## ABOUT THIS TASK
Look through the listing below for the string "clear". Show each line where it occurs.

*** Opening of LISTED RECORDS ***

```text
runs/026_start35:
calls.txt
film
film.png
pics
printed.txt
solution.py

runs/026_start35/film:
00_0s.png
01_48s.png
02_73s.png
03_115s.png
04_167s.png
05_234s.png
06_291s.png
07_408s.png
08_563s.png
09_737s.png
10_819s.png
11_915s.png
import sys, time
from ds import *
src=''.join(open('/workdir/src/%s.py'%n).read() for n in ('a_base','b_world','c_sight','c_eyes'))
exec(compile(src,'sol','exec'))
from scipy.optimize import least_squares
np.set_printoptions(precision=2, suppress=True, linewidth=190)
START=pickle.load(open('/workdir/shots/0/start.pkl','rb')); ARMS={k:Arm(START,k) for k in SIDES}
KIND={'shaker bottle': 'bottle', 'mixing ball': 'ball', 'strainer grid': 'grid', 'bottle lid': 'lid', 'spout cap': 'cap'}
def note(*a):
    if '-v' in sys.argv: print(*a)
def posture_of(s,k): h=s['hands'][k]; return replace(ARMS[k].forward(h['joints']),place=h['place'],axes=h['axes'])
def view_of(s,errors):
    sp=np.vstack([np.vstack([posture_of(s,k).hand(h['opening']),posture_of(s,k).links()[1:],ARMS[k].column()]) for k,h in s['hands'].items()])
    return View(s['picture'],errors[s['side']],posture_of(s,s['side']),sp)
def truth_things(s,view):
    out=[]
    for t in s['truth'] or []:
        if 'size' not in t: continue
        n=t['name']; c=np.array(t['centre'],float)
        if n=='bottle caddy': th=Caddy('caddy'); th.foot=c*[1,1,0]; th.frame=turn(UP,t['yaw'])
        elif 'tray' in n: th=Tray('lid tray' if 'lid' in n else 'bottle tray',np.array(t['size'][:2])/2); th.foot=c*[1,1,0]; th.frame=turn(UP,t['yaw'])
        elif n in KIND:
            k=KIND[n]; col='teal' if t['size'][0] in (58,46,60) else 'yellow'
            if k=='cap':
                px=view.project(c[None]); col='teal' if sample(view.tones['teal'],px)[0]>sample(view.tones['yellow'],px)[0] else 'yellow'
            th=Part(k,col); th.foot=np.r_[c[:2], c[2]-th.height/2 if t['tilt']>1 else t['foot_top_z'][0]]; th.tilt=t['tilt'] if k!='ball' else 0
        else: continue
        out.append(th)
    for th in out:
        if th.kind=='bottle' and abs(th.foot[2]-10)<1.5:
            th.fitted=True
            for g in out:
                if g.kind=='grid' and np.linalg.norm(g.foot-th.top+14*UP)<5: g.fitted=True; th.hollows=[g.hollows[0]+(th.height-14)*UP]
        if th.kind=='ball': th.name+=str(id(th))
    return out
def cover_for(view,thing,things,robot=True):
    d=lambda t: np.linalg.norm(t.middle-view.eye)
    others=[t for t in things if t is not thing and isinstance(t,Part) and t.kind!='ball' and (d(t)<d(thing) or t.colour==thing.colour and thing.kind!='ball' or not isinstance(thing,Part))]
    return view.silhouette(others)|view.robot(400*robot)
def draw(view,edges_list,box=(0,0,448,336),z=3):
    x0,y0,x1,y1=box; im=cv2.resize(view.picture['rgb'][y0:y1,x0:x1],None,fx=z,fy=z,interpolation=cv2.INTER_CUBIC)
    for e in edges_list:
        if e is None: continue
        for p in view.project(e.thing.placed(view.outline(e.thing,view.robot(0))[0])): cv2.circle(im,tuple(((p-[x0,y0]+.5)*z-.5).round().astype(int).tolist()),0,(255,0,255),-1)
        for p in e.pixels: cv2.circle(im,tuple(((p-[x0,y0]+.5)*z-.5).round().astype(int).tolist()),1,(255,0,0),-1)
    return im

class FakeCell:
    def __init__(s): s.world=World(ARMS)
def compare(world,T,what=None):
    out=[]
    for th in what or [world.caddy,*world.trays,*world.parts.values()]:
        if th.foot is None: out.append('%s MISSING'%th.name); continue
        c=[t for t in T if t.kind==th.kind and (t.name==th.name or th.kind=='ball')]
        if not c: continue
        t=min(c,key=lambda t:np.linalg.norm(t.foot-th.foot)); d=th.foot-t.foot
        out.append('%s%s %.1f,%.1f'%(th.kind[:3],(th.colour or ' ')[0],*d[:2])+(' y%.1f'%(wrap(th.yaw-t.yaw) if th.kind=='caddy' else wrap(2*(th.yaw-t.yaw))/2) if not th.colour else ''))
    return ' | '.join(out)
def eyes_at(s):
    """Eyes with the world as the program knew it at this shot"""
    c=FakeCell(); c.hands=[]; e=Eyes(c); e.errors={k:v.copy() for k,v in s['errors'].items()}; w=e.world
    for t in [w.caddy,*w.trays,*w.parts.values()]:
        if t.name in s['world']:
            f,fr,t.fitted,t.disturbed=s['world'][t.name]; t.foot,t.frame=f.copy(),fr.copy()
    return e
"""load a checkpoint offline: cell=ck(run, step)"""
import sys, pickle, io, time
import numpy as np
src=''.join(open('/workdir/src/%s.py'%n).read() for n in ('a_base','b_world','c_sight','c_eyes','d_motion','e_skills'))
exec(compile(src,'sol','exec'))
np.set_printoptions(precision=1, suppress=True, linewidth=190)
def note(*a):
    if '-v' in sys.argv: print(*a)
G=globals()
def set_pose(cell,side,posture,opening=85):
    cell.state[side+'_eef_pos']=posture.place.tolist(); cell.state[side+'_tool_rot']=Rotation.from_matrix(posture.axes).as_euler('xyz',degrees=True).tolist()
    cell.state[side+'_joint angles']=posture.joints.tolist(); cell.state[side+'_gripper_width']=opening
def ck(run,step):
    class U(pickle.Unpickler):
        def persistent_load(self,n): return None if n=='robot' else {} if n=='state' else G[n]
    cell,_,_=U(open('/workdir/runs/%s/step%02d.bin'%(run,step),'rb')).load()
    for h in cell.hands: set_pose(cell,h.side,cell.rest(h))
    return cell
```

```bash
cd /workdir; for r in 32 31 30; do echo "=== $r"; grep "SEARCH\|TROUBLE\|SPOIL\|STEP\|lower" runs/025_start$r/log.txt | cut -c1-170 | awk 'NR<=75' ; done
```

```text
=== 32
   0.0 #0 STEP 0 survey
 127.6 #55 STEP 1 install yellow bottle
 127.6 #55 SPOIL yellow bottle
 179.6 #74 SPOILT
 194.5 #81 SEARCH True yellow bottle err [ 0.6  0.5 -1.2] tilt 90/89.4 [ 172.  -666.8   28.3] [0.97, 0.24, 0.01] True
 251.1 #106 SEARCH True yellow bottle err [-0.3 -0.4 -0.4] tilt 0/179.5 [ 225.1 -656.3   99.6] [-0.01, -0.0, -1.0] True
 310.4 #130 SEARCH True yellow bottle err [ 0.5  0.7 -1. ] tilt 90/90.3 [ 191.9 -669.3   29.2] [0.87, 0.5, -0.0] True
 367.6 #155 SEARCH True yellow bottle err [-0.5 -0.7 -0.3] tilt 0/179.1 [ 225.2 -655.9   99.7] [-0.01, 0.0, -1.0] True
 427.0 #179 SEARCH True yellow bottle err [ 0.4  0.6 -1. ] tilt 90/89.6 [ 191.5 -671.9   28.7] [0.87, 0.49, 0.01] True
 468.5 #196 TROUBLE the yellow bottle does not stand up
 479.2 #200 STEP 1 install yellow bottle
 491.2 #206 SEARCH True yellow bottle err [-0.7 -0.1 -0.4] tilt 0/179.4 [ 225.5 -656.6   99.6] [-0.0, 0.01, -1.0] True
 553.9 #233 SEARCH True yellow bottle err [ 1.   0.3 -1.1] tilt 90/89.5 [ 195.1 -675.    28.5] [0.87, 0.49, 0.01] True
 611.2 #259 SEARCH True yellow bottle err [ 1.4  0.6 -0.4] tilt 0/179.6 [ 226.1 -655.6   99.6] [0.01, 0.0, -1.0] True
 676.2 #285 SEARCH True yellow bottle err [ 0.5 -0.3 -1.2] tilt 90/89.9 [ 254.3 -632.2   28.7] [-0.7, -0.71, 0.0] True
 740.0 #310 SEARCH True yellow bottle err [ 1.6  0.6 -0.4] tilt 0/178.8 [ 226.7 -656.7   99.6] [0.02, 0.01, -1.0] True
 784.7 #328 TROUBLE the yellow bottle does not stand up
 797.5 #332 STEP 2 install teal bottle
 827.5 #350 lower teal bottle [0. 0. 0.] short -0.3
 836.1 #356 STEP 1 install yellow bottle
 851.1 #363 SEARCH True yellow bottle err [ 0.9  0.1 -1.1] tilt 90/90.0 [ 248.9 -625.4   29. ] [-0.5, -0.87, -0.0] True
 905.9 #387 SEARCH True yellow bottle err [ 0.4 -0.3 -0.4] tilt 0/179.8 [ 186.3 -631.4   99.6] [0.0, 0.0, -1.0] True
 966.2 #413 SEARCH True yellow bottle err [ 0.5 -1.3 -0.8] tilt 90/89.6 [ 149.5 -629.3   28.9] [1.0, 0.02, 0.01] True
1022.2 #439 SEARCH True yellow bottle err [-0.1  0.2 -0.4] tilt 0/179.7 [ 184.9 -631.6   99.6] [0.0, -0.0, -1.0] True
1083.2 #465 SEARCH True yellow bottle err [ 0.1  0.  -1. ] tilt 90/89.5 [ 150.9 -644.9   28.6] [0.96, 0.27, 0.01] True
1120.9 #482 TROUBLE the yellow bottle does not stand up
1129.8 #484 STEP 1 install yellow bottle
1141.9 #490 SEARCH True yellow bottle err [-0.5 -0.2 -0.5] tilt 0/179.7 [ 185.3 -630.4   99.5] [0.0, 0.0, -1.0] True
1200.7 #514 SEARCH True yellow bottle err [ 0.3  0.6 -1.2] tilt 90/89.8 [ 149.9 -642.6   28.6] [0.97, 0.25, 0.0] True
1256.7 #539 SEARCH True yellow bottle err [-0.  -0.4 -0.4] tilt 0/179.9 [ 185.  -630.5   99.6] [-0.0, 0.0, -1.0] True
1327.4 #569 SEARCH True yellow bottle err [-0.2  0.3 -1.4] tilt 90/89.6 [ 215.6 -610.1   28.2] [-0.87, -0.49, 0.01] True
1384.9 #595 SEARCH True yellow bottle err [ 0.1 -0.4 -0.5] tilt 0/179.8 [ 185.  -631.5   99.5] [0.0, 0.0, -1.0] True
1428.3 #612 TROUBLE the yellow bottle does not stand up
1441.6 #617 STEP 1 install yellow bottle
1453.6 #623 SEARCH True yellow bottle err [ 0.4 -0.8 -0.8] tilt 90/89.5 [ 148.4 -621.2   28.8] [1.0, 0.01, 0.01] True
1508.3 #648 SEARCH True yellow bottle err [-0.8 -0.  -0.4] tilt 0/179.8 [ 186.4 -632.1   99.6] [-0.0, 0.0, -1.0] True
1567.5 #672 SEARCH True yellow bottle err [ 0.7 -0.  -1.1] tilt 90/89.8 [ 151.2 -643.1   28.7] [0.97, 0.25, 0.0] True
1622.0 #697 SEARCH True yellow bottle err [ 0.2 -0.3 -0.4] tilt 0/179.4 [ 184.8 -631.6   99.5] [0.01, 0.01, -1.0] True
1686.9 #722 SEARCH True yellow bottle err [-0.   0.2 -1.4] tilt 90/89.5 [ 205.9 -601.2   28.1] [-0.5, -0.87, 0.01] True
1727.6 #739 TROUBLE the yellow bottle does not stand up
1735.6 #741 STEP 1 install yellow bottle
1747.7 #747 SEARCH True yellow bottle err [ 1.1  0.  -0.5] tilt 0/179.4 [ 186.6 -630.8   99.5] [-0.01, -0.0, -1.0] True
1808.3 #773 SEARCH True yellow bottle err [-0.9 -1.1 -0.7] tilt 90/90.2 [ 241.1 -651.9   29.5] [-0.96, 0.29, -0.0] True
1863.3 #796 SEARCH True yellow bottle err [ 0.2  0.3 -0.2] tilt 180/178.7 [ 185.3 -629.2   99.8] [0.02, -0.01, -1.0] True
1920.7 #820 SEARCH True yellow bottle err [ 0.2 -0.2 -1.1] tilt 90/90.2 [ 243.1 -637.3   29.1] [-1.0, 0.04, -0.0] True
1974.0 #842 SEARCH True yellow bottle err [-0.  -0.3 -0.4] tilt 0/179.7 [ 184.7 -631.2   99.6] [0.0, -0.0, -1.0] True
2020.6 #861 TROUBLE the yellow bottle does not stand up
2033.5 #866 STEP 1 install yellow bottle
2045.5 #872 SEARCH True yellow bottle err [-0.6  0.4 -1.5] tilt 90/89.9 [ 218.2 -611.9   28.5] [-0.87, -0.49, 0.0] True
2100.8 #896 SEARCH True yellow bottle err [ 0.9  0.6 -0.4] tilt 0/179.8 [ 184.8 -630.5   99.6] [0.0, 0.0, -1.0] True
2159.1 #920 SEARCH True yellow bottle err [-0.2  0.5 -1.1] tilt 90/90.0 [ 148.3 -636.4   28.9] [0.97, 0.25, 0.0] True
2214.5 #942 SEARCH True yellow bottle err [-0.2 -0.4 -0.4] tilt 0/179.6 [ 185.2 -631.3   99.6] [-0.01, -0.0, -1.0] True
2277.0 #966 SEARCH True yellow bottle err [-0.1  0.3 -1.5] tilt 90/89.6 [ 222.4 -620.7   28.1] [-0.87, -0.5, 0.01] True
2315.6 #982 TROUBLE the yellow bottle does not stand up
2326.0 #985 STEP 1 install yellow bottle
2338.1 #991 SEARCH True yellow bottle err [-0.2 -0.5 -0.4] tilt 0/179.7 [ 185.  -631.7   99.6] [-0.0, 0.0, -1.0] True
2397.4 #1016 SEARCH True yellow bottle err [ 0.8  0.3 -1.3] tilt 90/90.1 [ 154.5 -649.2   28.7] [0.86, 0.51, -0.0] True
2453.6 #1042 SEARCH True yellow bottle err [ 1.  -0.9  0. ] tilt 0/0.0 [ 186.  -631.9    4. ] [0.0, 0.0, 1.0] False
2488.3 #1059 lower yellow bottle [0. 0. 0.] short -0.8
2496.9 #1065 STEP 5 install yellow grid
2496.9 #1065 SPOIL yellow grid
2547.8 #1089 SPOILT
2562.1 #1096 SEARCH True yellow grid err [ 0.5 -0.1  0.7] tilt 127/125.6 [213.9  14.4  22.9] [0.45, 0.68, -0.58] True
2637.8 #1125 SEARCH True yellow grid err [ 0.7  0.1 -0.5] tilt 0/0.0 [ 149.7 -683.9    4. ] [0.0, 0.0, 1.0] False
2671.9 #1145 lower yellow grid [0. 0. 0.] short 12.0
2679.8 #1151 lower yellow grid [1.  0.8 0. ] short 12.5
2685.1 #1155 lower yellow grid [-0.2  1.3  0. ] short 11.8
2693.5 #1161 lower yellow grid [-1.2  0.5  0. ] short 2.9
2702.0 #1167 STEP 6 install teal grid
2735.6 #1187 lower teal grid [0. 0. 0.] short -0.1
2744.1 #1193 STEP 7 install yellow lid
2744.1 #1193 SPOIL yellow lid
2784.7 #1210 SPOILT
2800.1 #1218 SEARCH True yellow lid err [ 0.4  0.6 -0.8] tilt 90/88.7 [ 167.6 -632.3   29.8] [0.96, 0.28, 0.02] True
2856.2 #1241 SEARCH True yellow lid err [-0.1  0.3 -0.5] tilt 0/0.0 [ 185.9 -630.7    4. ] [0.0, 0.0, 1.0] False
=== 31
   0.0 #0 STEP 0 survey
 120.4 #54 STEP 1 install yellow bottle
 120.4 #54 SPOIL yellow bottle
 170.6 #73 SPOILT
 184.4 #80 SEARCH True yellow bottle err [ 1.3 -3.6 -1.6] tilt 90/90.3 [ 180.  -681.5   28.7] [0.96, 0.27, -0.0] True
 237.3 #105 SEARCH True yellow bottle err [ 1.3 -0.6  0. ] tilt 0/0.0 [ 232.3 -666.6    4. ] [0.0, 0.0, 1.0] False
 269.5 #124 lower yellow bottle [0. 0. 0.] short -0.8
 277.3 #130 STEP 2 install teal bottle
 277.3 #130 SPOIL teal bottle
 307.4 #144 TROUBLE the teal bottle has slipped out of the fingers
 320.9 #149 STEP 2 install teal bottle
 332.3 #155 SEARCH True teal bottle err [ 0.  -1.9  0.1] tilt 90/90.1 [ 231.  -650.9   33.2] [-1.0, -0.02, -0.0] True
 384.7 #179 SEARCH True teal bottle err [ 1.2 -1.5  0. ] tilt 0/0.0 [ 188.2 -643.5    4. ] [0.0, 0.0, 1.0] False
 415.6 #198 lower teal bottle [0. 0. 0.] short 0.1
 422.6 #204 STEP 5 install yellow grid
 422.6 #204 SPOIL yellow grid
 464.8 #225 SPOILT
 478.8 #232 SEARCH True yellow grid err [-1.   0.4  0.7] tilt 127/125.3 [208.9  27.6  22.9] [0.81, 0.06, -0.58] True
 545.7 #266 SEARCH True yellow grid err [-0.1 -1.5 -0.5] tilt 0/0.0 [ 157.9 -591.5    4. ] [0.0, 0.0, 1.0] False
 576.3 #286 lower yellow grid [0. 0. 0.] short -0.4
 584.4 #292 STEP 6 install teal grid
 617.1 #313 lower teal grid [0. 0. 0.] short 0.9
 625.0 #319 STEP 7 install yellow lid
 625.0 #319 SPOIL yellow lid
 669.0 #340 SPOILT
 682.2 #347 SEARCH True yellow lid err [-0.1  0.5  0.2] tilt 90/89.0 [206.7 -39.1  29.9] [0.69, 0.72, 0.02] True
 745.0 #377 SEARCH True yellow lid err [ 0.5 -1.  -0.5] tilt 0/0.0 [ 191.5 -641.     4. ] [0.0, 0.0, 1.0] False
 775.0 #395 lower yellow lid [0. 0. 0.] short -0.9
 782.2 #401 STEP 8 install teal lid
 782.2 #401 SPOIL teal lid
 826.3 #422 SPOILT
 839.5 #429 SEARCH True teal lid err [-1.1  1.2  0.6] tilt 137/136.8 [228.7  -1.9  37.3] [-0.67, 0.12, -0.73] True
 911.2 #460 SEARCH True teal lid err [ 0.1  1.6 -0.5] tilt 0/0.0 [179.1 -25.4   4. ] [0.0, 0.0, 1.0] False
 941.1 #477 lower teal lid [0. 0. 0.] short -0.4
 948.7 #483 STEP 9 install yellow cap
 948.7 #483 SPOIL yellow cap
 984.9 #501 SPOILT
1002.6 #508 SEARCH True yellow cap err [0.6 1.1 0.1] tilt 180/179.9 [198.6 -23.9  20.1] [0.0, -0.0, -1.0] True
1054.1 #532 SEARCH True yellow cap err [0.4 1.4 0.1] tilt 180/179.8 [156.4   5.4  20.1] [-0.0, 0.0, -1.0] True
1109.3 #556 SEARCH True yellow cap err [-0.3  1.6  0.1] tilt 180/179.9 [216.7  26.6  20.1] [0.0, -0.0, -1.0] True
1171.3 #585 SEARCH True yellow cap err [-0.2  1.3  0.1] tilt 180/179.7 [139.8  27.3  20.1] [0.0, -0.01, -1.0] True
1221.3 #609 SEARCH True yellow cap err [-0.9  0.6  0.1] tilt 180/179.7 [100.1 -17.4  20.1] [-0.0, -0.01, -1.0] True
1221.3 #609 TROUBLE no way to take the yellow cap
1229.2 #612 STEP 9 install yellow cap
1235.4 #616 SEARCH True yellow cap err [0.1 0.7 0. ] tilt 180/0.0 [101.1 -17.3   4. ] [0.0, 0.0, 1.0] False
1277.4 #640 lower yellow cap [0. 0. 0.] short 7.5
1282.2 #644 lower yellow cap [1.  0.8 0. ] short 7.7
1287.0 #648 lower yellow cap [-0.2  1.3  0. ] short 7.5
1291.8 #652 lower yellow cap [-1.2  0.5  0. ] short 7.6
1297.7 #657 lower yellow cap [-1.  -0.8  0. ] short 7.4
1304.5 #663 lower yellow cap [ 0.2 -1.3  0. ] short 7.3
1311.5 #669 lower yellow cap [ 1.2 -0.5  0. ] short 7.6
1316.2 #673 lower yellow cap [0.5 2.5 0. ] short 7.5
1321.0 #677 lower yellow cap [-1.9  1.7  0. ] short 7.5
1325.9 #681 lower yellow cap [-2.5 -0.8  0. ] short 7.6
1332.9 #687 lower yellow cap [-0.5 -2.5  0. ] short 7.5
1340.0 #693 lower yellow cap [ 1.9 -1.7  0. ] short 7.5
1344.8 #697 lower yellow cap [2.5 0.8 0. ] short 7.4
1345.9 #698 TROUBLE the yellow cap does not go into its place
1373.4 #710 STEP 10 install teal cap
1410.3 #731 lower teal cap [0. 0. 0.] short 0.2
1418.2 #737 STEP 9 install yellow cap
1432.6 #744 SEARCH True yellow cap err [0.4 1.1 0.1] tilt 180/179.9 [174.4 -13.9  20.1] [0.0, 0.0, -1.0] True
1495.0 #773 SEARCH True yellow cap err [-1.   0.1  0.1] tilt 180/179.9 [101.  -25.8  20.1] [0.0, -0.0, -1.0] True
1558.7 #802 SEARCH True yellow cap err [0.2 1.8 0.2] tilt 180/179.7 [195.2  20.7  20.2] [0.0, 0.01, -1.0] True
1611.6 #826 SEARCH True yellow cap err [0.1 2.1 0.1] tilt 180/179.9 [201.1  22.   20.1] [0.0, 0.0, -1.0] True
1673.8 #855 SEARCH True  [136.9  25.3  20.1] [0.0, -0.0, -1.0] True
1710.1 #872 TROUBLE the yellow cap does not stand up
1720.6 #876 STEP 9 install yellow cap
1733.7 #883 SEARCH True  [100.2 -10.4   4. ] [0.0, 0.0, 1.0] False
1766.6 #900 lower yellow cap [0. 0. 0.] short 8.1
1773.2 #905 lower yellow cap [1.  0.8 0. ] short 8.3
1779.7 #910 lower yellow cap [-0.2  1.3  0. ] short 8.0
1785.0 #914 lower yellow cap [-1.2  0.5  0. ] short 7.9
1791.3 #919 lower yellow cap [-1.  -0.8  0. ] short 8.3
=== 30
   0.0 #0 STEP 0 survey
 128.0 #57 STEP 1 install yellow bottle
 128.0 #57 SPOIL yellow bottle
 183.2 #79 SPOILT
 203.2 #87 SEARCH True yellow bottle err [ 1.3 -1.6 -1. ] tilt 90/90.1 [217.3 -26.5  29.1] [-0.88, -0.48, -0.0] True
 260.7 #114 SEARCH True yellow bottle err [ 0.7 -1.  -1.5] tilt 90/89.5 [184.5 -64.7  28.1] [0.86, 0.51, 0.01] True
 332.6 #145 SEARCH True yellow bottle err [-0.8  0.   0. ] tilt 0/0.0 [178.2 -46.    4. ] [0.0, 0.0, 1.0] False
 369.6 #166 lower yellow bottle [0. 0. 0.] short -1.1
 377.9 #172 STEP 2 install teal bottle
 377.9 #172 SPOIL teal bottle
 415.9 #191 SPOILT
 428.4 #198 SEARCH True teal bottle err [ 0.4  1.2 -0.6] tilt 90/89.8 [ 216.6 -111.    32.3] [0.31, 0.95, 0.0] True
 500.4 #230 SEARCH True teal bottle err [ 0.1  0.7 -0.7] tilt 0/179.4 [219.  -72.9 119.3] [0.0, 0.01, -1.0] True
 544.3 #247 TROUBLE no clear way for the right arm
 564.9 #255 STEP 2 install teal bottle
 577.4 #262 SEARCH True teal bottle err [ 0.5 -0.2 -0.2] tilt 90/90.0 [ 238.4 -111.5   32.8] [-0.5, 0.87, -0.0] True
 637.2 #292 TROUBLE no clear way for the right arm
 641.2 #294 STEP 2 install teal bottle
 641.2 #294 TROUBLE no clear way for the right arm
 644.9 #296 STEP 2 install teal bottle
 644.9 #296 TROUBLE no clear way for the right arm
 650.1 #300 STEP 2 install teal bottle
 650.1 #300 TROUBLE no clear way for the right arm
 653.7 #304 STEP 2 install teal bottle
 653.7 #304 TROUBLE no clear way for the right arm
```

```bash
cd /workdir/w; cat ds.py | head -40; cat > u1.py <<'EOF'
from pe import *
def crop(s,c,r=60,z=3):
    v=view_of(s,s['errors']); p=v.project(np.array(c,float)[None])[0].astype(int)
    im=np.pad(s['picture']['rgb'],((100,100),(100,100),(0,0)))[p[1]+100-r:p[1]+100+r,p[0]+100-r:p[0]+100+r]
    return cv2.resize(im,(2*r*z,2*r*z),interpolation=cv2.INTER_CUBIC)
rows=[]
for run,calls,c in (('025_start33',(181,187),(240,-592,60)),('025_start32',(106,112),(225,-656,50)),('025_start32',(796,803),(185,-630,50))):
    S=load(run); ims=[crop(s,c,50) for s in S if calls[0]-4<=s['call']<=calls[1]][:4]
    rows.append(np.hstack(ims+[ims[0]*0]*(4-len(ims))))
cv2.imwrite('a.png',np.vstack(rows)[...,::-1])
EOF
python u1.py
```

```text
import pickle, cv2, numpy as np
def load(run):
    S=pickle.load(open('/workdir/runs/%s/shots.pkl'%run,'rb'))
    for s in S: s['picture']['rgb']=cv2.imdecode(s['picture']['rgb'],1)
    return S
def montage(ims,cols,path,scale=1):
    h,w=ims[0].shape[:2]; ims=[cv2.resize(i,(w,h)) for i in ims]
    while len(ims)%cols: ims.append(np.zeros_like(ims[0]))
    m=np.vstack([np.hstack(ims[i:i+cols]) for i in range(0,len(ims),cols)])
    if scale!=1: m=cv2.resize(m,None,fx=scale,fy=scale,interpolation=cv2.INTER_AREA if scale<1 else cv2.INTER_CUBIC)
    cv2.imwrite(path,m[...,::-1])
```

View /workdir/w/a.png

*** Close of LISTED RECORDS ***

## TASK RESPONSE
 544.3 #247 TROUBLE no clear way for the right arm
 637.2 #292 TROUBLE no clear way for the right arm
 641.2 #294 TROUBLE no clear way for the right arm
 644.9 #296 TROUBLE no clear way for the right arm
 650.1 #300 TROUBLE no clear way for the right arm
 653.7 #304 TROUBLE no clear way for the right arm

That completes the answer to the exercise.